Sempre dal 14 aprile 2025, agli Stati membri è concesso di implementare autonomamente sistemi di fatturazione elettronica nazionale, senza dover ottenere un'autorizzazione preventiva da Bruxelles. Questa misura libera i Paesi da una burocrazia paralizzante e consente loro di adeguarsi agli sviluppi tecnologici, pur nel rispetto del quadro normativo comune.

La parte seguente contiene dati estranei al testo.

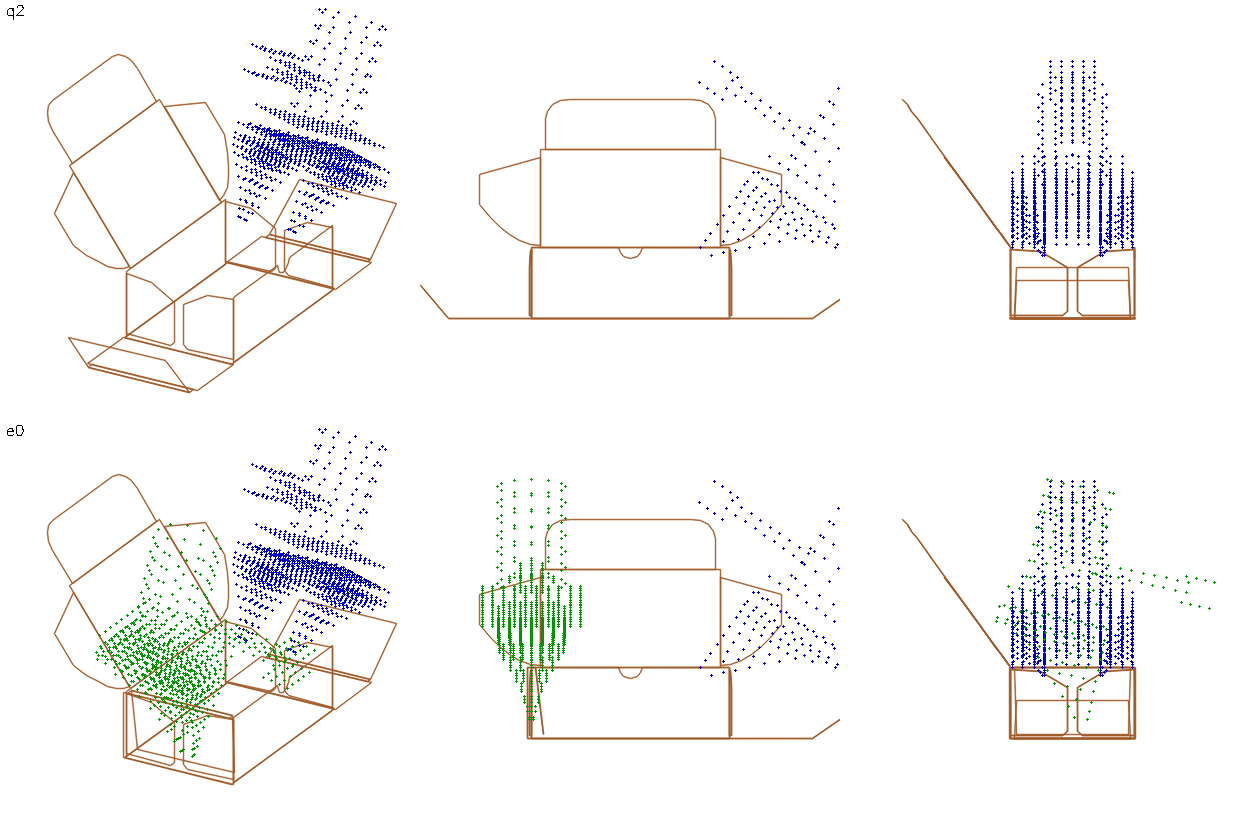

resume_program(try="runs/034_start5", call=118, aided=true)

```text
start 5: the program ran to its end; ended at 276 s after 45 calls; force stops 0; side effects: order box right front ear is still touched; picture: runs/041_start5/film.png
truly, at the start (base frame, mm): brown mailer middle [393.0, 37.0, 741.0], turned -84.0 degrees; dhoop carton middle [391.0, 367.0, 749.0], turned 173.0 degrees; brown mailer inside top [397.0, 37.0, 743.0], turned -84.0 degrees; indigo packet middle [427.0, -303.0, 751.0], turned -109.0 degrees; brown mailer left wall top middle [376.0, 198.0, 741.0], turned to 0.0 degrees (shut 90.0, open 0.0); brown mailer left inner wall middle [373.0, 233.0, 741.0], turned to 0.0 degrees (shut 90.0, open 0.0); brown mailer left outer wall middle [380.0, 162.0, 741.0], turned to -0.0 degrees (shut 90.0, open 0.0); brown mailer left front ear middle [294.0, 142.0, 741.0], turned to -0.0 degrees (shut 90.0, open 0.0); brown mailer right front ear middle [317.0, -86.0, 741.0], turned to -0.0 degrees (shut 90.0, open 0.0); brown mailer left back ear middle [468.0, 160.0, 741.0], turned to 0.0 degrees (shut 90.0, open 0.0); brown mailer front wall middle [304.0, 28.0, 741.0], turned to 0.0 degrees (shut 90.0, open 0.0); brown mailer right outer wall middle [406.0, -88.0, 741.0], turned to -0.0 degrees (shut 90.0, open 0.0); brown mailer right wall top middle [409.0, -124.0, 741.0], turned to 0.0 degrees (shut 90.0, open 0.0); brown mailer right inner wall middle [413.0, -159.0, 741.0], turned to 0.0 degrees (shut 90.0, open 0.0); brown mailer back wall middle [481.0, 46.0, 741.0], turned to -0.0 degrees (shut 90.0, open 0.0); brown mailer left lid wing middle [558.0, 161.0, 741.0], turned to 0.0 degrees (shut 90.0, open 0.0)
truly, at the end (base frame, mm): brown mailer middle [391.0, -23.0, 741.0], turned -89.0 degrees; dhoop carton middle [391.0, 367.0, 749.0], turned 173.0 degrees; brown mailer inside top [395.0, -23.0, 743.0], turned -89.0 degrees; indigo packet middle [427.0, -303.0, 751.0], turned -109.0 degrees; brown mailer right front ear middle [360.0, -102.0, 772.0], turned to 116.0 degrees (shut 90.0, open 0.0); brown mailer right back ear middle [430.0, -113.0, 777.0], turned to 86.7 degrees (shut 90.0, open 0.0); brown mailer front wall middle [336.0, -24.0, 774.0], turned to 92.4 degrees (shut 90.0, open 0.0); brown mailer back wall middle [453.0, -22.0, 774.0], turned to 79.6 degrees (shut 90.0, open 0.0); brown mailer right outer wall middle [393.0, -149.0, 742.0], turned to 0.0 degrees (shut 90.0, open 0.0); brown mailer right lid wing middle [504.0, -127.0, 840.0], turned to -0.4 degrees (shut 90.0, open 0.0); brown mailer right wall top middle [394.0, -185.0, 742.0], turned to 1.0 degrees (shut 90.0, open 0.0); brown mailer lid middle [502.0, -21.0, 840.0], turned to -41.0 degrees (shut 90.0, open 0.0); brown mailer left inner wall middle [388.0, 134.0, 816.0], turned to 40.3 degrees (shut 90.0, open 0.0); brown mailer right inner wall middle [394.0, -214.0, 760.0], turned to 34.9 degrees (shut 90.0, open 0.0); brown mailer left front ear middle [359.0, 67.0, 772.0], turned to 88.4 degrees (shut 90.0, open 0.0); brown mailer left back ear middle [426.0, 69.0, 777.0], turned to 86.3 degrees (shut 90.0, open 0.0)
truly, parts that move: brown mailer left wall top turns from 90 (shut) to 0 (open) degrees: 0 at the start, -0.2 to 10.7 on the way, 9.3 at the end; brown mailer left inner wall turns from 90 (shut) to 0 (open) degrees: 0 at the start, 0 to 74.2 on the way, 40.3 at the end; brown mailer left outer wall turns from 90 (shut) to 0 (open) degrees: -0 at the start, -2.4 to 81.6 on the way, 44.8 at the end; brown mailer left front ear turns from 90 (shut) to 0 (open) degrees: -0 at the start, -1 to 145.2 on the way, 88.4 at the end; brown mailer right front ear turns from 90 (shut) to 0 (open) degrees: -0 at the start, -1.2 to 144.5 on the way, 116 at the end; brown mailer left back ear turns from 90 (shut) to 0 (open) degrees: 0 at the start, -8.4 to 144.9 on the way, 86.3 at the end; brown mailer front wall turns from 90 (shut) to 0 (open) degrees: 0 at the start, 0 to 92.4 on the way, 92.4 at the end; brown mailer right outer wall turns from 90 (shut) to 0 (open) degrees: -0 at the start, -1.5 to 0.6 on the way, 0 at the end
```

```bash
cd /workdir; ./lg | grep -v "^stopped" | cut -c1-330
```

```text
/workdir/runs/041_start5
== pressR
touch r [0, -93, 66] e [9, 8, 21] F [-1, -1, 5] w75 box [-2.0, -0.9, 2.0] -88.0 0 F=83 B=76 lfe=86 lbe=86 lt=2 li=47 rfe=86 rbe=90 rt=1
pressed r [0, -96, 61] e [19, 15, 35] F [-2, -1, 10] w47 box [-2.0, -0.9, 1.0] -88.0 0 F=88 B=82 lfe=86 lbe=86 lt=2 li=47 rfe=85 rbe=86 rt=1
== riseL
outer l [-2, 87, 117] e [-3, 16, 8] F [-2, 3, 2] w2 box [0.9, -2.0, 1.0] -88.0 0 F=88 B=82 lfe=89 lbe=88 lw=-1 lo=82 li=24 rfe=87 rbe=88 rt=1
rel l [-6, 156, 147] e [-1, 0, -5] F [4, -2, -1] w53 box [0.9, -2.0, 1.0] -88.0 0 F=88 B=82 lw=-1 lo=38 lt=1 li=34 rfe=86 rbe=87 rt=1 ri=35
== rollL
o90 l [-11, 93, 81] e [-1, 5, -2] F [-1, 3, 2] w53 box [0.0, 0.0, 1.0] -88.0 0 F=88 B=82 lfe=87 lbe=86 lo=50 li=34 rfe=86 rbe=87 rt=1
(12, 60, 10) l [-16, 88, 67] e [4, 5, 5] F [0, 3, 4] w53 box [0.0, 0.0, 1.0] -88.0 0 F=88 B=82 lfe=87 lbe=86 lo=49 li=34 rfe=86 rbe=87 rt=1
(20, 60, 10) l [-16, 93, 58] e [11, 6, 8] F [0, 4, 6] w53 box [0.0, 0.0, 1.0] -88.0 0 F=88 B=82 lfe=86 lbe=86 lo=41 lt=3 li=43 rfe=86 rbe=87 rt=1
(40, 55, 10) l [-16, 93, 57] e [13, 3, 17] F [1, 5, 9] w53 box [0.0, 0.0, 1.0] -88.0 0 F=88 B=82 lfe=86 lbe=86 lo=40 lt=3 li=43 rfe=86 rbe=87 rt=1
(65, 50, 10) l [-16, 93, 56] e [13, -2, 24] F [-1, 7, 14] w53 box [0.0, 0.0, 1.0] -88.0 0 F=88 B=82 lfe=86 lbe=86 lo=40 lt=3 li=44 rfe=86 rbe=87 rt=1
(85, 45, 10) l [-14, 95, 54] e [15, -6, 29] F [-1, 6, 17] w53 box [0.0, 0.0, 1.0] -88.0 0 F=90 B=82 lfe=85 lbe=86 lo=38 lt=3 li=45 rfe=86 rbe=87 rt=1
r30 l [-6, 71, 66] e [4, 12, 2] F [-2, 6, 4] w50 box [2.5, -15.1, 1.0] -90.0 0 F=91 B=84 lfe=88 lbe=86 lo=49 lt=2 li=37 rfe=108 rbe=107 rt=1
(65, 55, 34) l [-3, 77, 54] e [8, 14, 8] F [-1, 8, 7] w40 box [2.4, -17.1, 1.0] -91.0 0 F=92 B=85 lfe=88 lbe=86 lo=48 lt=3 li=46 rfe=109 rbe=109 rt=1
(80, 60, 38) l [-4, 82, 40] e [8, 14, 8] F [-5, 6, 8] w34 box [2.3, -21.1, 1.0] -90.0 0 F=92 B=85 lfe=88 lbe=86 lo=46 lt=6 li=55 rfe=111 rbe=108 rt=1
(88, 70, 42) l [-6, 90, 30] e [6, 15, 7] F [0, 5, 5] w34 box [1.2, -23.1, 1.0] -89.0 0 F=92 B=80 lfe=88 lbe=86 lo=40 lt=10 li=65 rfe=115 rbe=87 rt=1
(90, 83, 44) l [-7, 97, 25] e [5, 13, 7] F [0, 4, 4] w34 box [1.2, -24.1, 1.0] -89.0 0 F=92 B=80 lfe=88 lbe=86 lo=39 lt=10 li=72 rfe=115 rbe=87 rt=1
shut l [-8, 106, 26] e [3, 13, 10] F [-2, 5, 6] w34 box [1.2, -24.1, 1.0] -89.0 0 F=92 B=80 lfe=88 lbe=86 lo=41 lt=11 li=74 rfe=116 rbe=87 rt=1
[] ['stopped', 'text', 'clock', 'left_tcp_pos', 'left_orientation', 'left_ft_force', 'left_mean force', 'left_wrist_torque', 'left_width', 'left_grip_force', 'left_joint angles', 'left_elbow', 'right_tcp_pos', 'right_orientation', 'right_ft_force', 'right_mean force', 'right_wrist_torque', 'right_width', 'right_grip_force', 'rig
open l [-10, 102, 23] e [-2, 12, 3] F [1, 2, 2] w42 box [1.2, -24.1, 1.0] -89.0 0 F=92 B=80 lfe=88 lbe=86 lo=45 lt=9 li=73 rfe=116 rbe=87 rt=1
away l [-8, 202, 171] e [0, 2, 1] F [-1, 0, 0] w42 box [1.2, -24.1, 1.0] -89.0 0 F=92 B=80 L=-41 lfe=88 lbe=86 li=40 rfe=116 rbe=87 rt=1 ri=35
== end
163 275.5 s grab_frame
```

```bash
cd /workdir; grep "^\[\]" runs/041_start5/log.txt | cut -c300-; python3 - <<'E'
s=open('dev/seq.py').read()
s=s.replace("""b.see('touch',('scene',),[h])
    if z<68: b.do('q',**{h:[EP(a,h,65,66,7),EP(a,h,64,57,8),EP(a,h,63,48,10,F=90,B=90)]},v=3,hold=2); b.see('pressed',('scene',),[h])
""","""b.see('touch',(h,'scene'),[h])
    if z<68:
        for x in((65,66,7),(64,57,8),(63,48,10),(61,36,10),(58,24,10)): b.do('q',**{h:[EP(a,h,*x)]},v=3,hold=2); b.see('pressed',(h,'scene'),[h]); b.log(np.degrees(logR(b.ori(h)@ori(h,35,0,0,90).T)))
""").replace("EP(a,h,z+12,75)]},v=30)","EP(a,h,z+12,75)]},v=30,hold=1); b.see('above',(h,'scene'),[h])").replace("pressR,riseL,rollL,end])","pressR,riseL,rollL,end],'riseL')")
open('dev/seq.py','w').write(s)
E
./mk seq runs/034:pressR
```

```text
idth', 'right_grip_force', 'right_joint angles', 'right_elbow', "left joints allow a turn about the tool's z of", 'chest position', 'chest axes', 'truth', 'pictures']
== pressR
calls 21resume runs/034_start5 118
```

Una delle modifiche più innovative riguarda il coinvolgimento dei soggetti privati nella riscossione dell'Iva per alcune attività svolte tramite piattaforme digitali. Dal primo luglio 2028 anche i cittadini non titolari di partita Iva saranno considerati soggetti passivi dell'imposta nel caso in cui offrano servizi di trasporto o affittino immobili a breve termine attraverso app e portali online. La logica adottata è quella del prestatore presunto: sarà la piattaforma digitale a dover versare l'Iva per conto del privato
Questo cambio di paradigma nasce dall'esigenza di armonizzare il trattamento fiscale delle attività svolte da professionisti e da privati. Oggi, un affittacamere con regolare partita Iva deve applicare l'Iva sulle proprie prestazioni, mentre un privato che affitta su Airbnb sfugge alla tassazione, pur offrendo un servizio simile. Con la nuova normativa, si cerca di correggere questa distorsione, anche in chiave concorrenziale, senza gravare direttamente sul cittadino. Il sistema entrerà in vigore progressivamente con un periodo transitorio che si concluderà entro il primo gennaio 2030. La misura avrà un impatto sul mercato degli affitti brevi, già oggetto di attenzione normativa in Italia.